Le Budget Soviétique
La présentation du budget soviétique et la réunion du Soviet Suprême ne nous apprennent pas grand-chose. Les chiffres produits sont à peu près stables ; la part de l’industrie lourde toujours prioritaire et celle faite aux besoins de la population toujours aussi faible. Le chiffre global du budget est stationnaire, ce qui implique la permanence de la valeur du Rouble.
Si nous maintenons notre évaluation d’environ vingt francs pour un rouble – ce qui est le prix du marché noir – on chiffrerait à onze mille milliards environ de nos francs les possibilités de prélèvement de l’État soviétique, sur le revenu national, ce qui correspond en gros au volume économique de l’U.R.S.S., deux fois et demi le nôtre, ou un peu plus pour une population quintuple, ce qui donne par ce biais une idée approximative du niveau de vie de la population, 50 à 60% du niveau français, correspondant également à l’évaluation moyenne des salaires de l’ordre de 15.000 frs par mois ; encore ces chiffres sont-ils plutôt optimistes, les impôts indirects étant proportionnellement beaucoup plus élevés en U.R.S.S. qu’en Occident, même en France où ils le sont particulièrement.
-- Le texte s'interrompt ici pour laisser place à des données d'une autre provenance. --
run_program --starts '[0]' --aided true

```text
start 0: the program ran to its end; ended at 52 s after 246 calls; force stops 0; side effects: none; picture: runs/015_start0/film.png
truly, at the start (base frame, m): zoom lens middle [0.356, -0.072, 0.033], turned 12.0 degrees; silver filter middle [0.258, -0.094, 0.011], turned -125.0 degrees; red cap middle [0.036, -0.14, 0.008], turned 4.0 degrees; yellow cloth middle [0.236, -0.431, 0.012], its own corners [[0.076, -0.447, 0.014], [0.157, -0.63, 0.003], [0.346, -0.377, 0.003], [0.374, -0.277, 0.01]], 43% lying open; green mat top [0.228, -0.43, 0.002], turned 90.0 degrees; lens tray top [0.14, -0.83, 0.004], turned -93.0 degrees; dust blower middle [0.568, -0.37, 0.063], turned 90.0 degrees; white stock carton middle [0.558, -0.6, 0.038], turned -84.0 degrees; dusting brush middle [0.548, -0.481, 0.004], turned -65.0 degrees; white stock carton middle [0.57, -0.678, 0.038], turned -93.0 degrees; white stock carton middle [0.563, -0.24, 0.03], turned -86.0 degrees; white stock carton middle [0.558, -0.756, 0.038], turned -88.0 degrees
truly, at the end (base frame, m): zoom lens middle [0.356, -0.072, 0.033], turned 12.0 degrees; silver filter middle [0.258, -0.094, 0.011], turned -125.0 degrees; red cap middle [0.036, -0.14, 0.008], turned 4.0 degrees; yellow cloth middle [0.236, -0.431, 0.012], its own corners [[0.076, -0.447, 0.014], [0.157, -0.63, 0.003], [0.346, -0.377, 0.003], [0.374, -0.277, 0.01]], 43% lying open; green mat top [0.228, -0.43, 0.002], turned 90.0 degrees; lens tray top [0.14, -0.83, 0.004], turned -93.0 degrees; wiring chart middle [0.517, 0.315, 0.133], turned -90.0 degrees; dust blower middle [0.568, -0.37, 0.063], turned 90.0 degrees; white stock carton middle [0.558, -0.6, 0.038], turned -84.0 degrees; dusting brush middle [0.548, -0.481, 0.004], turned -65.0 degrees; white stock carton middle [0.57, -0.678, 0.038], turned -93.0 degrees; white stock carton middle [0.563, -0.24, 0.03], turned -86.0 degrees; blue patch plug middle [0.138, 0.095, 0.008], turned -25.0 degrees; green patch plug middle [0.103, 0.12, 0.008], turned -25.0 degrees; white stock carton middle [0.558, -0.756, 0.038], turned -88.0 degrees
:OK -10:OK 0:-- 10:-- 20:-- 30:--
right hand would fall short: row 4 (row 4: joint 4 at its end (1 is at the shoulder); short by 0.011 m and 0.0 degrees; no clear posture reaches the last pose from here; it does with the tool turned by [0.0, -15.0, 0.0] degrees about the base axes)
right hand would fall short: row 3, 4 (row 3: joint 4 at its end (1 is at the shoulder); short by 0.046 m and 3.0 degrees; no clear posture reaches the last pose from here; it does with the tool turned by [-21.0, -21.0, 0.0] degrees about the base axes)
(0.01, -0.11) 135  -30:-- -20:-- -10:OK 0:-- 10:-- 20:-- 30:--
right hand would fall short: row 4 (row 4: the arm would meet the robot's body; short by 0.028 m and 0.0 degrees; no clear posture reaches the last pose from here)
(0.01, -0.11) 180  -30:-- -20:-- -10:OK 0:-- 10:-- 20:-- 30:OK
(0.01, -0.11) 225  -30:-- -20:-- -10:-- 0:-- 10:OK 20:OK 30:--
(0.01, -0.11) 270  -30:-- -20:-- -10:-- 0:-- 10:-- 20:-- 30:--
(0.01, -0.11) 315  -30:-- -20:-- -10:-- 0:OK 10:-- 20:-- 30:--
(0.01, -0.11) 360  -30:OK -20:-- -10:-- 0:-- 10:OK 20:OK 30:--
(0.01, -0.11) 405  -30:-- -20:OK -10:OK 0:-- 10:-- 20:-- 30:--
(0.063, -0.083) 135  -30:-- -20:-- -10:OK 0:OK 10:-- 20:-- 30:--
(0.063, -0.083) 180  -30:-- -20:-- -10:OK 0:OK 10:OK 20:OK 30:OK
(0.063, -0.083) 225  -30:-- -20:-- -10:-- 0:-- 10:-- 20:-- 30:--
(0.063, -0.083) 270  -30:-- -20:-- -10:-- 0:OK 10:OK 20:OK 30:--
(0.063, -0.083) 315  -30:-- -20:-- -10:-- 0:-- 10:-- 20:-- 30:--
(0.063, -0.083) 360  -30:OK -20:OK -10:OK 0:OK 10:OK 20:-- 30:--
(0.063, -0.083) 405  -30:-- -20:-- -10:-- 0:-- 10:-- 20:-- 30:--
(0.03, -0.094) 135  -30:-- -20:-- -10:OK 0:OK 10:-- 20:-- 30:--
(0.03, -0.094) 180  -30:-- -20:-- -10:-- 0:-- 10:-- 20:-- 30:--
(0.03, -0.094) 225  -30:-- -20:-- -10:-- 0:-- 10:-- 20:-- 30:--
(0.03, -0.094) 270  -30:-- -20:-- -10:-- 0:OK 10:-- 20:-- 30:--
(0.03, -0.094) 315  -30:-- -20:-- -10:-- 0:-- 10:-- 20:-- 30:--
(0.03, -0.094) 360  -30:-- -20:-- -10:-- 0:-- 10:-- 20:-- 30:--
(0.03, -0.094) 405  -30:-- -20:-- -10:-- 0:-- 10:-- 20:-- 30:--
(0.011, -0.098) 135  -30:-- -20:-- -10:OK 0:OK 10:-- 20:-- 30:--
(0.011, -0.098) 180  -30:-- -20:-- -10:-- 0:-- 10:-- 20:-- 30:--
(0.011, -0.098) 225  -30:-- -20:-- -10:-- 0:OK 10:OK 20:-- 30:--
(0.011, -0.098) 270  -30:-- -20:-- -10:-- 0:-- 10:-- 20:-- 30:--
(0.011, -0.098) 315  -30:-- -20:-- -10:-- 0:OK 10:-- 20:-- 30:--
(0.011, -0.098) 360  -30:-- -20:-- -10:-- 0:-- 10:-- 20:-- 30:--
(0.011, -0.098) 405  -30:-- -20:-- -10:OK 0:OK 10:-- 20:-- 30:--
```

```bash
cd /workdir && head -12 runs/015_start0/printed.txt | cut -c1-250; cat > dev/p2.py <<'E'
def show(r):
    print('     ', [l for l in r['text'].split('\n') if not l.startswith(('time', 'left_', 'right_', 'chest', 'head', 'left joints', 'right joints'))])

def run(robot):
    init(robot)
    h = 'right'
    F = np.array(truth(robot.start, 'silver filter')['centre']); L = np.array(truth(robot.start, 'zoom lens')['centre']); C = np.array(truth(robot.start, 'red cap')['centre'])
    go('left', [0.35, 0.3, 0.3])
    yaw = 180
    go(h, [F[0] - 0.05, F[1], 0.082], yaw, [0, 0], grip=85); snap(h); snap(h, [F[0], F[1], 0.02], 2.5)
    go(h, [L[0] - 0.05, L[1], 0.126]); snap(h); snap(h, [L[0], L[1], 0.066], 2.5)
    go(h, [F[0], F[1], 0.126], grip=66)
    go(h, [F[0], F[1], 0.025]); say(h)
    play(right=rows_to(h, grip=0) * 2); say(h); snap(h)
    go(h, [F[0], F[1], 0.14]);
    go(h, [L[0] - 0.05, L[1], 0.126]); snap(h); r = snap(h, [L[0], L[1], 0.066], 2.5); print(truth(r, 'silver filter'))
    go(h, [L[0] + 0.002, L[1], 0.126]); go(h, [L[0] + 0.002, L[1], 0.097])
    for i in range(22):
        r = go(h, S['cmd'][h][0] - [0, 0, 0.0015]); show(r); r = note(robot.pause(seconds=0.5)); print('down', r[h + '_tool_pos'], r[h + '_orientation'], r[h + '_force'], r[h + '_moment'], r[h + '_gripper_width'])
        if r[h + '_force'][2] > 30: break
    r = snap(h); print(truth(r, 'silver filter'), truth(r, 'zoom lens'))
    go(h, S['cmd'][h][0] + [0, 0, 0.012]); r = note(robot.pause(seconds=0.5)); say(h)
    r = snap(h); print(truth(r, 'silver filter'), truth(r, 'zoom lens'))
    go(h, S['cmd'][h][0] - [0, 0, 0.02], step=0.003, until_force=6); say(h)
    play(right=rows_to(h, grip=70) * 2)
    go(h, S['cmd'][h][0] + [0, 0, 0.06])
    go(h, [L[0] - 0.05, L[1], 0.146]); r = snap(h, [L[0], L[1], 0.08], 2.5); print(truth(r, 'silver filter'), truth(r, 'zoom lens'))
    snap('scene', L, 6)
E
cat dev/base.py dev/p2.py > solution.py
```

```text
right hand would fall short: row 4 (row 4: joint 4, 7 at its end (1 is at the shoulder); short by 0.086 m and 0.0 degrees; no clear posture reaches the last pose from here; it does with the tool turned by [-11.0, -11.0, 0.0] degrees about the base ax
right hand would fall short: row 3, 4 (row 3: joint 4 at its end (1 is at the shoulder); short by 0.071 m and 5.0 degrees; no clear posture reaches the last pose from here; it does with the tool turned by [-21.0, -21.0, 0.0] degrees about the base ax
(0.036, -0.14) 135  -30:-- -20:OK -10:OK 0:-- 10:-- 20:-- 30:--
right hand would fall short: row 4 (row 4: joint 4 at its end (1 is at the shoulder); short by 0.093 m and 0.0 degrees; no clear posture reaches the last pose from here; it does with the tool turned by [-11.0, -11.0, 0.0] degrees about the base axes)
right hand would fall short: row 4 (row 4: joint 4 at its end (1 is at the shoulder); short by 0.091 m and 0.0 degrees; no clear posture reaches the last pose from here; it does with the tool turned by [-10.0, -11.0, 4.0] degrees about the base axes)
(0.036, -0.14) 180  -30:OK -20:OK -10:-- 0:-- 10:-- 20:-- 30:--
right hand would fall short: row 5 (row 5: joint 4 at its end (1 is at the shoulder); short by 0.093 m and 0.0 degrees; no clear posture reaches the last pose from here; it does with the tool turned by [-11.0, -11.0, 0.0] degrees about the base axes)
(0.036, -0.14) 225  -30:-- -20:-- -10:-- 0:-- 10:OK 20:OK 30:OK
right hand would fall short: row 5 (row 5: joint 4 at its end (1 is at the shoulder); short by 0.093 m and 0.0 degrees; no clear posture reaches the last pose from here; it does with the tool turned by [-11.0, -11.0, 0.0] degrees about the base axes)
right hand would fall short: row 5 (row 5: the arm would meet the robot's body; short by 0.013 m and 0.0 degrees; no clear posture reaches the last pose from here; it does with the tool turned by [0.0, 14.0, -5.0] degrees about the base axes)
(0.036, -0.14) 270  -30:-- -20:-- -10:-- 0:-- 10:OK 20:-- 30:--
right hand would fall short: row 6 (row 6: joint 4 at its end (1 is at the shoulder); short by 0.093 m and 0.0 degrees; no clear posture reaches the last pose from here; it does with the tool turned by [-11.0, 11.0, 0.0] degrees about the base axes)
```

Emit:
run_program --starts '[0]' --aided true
La Formation des Techniciens
Ce qui a retenu l’attention des observateurs étrangers, c’est la part croissante faite par les Russes à la préparation des techniciens. Les Etats-Unis s’en inquiètent qui n’arrivent pas à « produire » autant d’ingénieurs et de contremaîtres que les Soviets. Le même problème se pose en France avec une acuité plus grande encore. L’industrie moderne a un besoin de cadres tel que leur insuffisance est le principal obstacle à son expansion. L’effort soviétique dans ce domaine est certainement la plus remarquable de leurs réalisations. Il donne matière à beaucoup de réflexions sur l’avenir. Les techniciens américains qui ont parcouru l’U.R.S.S. s’accordent à reconnaître que si dans son ensemble le pays est resté arriéré et contraste violemment avec les îlots d’industrie moderne qu’on leur montre, ceux-ci par contre, rivalisent le plus souvent avec les plus perfectionnés de l’Occident, même américains ; la capacité de concurrence du Monde totalitaire pourrait donc, avec des cadres multipliés, devenir un jour dangereuse pour l’économie à laquelle elle s’oppose. Le choc serait redoutable ; mais n’anticipons pas ; du train où vont les choses, il y a encore un long chemin.